Грань (СИ) - Ренцен Фло
Ты занят?.. Вы с ней куда-то собрались?..
Слава Богу, у меня хватает самообладания не спрашивать этого.
Как если бы я все равно спросила, он впихивает мне:
— Bin bis Montag nich‘ da. Seh‘n uns dann Montag. Oder Dienstag. Меня не будет до понедельника. В понедельник увидимся. Или во вторник.
Затем, видимо, отвечает кому-то:
— Ja, jenau. Sag ihm, ich ruf ihn jleich zurück. Да, правильно. Скажи ему, я сейчас перезвоню.
А мне говорит:
— Bis dann, Baby. Bis Montag. Пока, бэйби. До понедельника.
Бэйби.
Детка.
— Значит, не всем запрещается звать тебя «детка» ... – глубокомысленно замечает нарисовавшийся Йонас.
Так, я не понимаю, я что – на громкую сейчас говорила или он давно уже тут стоит и все это время подслушивал?.. А похеру... Зачем-то поднимаю на него глаза:
— Не, не всем. Муж бывший так звал.
Интересно, я успела выключить тупую, отчаянно-страдательную улыбку отшитой «на сегодня» любовницы, которая теперь собирается идти напиваться с горя? Если успела, то в достаточной ли мере я похожа на детку-вамп?..
Смотрю сквозь Йонаса, не разбираю ни его лица, ни взгляда.
А если...
Он мне не больно нравится и мне его совсем не хочется, но хочется... дать жару. Отколоть что-нибудь покруче. Использовать... не именно его, а просто кого-нибудь... сейчас... Просто пойти с ним в туалет. Просто подняться из-за стола, взять его за руку... или не брать – просто выразительно глянуть – он сам пойдет...
А там – чтобы без слов... Чтоб жарко, больно и постыло, ненужно, но необратимо. Терпи... противен, но терпи... Чтоб въелось в тело, въелось в память – сама хотела, сама позволила... позвала... сама взяла, а не дала...
Чтоб вываляться в этом, как в грязи, хоть чем это, собственно, грязнее... Чтоб кусало... И чтоб потом как следует этим Рика терзануть. А если и не терзануть, то просто упиваться наедине с собой, и чтобы Рик в такие моменты чувствовал во мне жар и злобу и ничего не понимал, а, максимум, догадывался.
Так если?..
— Детка...
Кто это только что сейчас сказал?..
— Детка, — произносит Йонас, глядя на меня, как будто пробует на вкус слово. – Ты знаешь, что я вообще-то не зову никого «детка» ?.. И не звал. Кроме тебя.

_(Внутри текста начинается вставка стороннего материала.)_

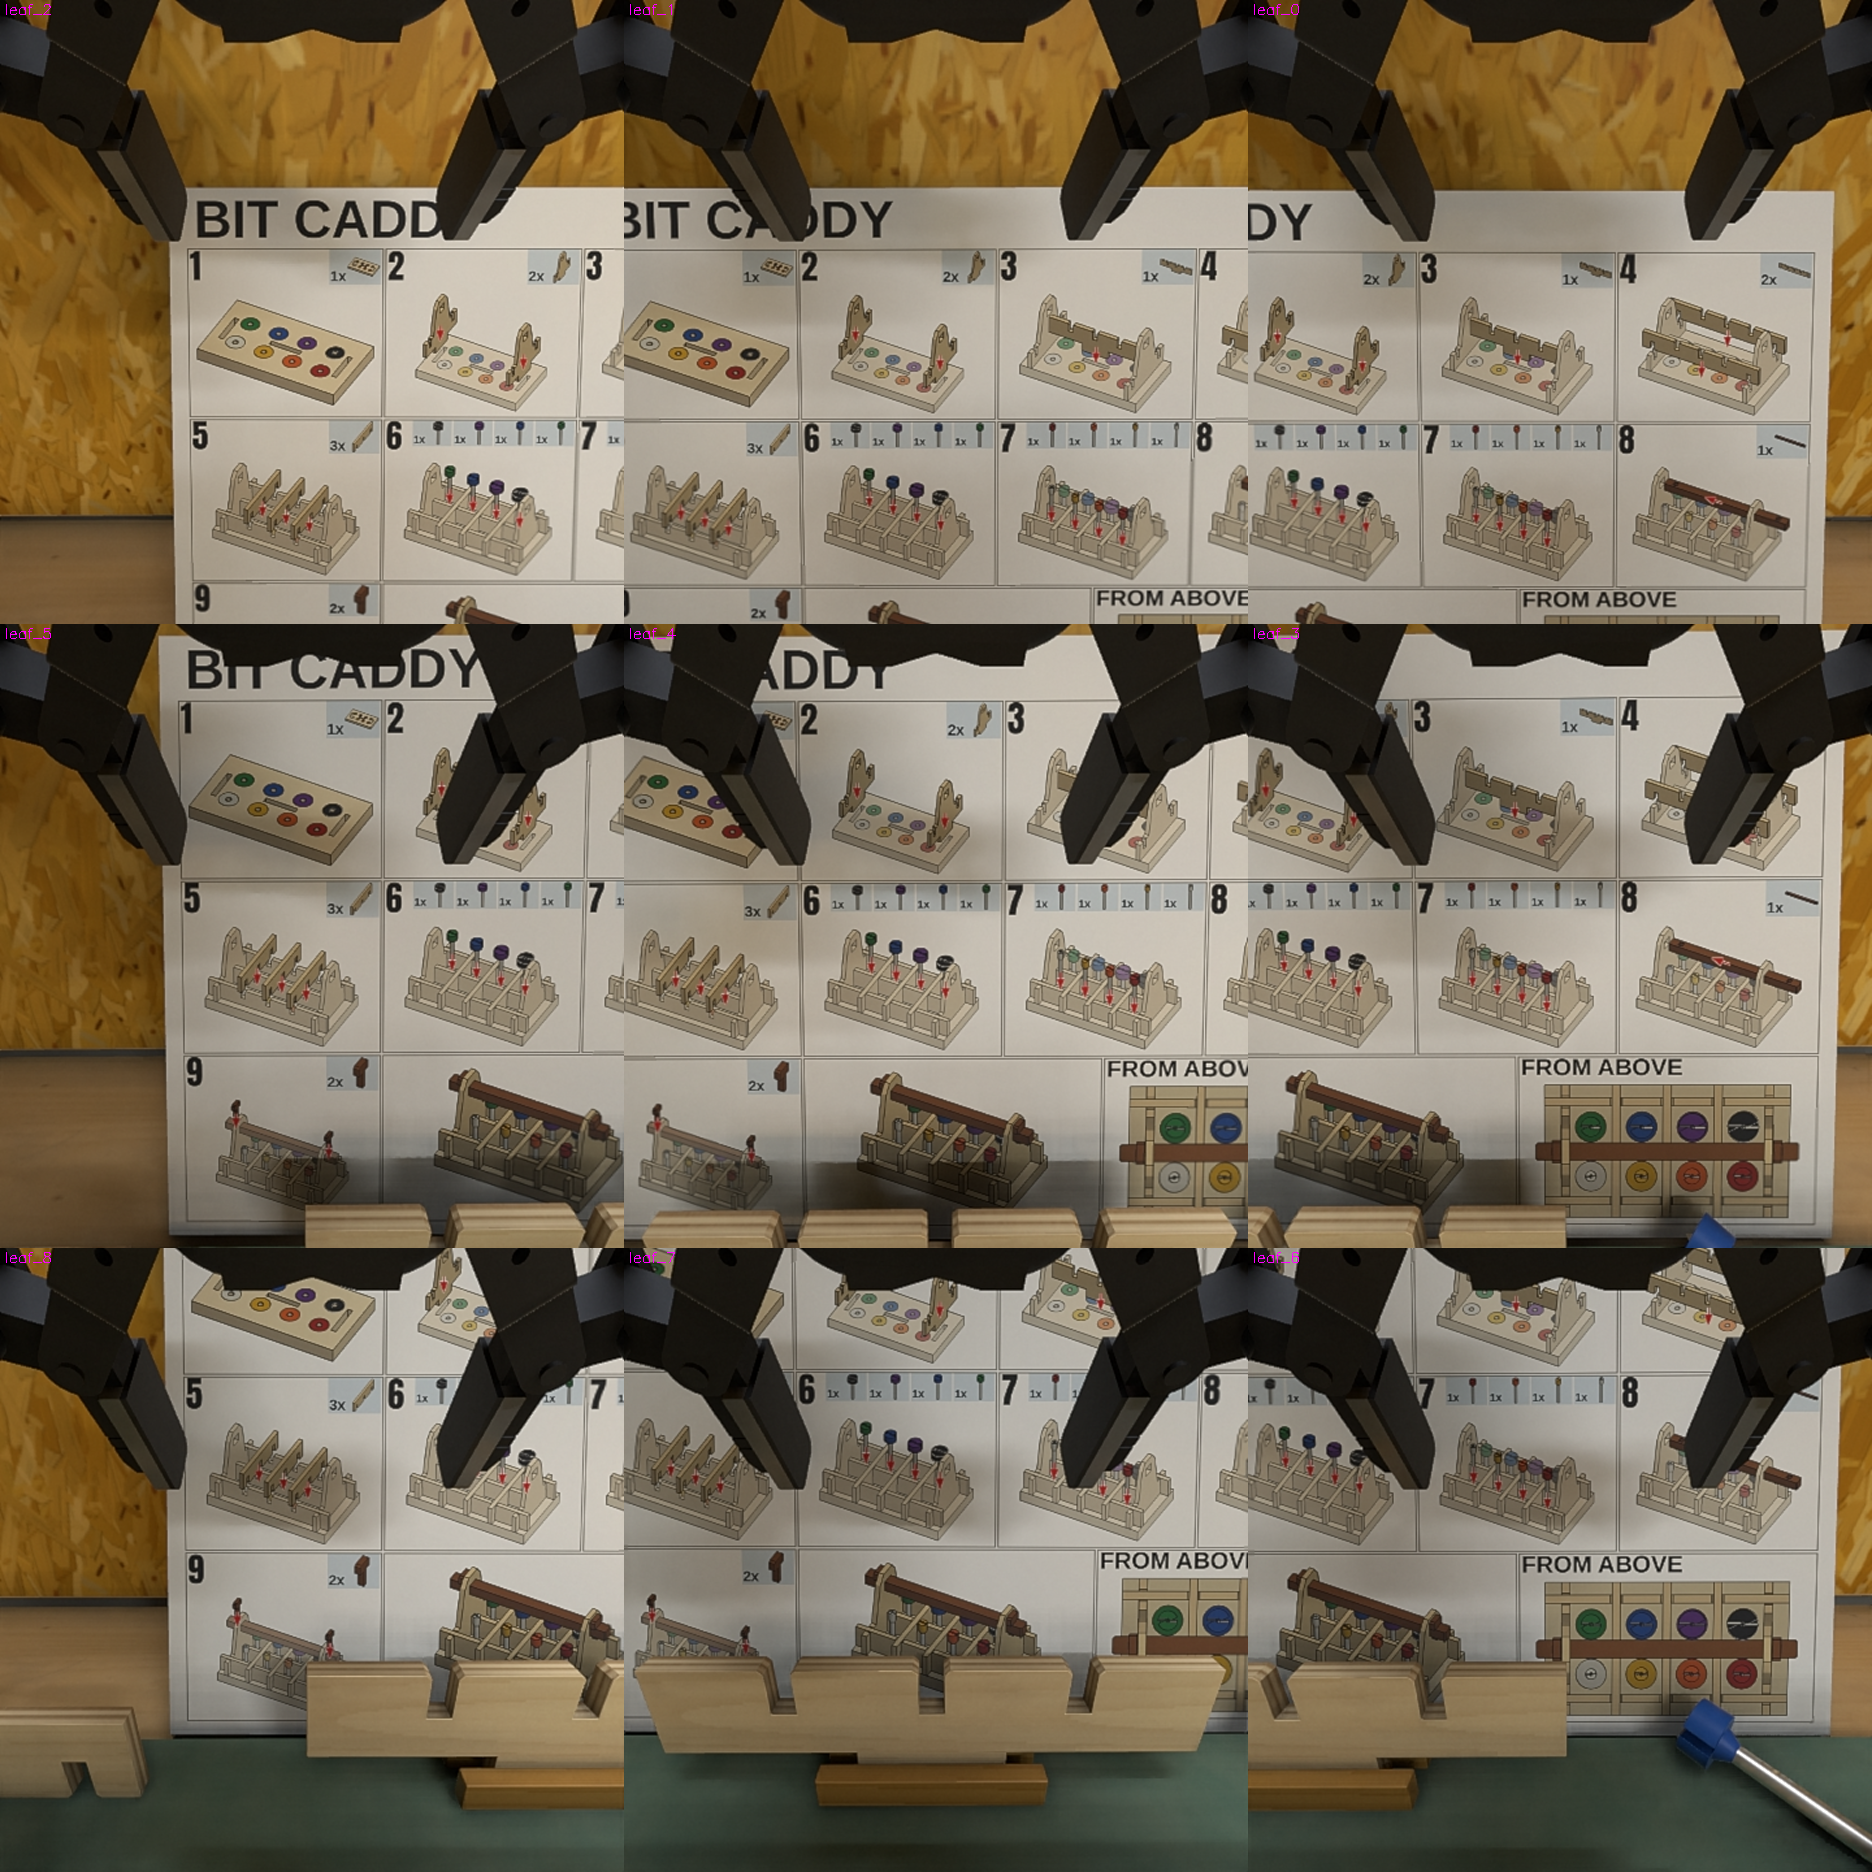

— Не знаю, — говорю. – И не надо.
Поднимаюсь, накидываю кожанку, перебрасываю через плечо сумку и, не обернувшись даже на него и совершенно и моментально «протрезвев», отчаливаю со словами:
— До понедельника.
Пусть этот понедельник выходной – мне отчего-то захотелось увидеться в понедельник. Или во вторник.
До понедельника, желаю стенам, дверям и даже лифту. В закрывшиеся двери лифта начинаю дико и отчаянно рыдать, без звука, но с обилием горько подсоленной воды в глазах, сгибаясь в три погибели, как подкошенная. Мне нужно вылить это все, поэтому тыкаю кнопку «транзит».
В туалете, быстро и стихийно проревевшись, подтираю расквасившееся было лицо. Лишь тут вижу, что, когда только вставала из-за стола и шкандыляла перед Йонасом, не поправила даже платья, и оно превратилось в «мини».
«Бедный Йонас...»
Нет, не думаю такого, никогда по отношению к нему не думала – просто при мысли о нем вспоминаю, что, было, с ним задумала.
А Йонас... Когда он подал голос и обнаружил собственную самобытность, как человека и мужчины, то выпарил у меня из подсознания восприятие его, как инструмент для моих нужд.
Он мне не нужен. Гораздо больше толку от моего вида в зеркале – красивая, мать твою, какая же красивая... какая чувственная и сексуальная... не покинутая, но... кинутая на эти долгие выходные им... тем единственным, с которым так хотела их провести... кому хотела навставлять сейчас, как если бы ему вообще было не все равно, думаю в горестном отчаянии... И не сделала...
А похер, что не сделала в реальности... – решительно заваливаюсь в кабинку и там, смотрясь в блестящую металлическую пластинку над бачком, отполированную до блеска, глаза в глаза – с собственным отражением, включаю «нас с Йонасом» и все те чувства, от которых протрезвела только что – и делаю все сама.
Насилую себя почти, заставляю себя подчиняться своей руке, словно постылому мужчине, и, чуть не плача, предлагать одним лишь взглядом и движениями тела, чтобы взял погрубее и пожестче, чтоб глумился, не щадил и не жалел за слезы.
Кончаю с бурным задыханием через минуту. Нет, раньше гораздо. А слезы брызжут с новой силой – как только «зеркало» мое из нержавейки не заливают, а в нем – мое исказившееся лицо.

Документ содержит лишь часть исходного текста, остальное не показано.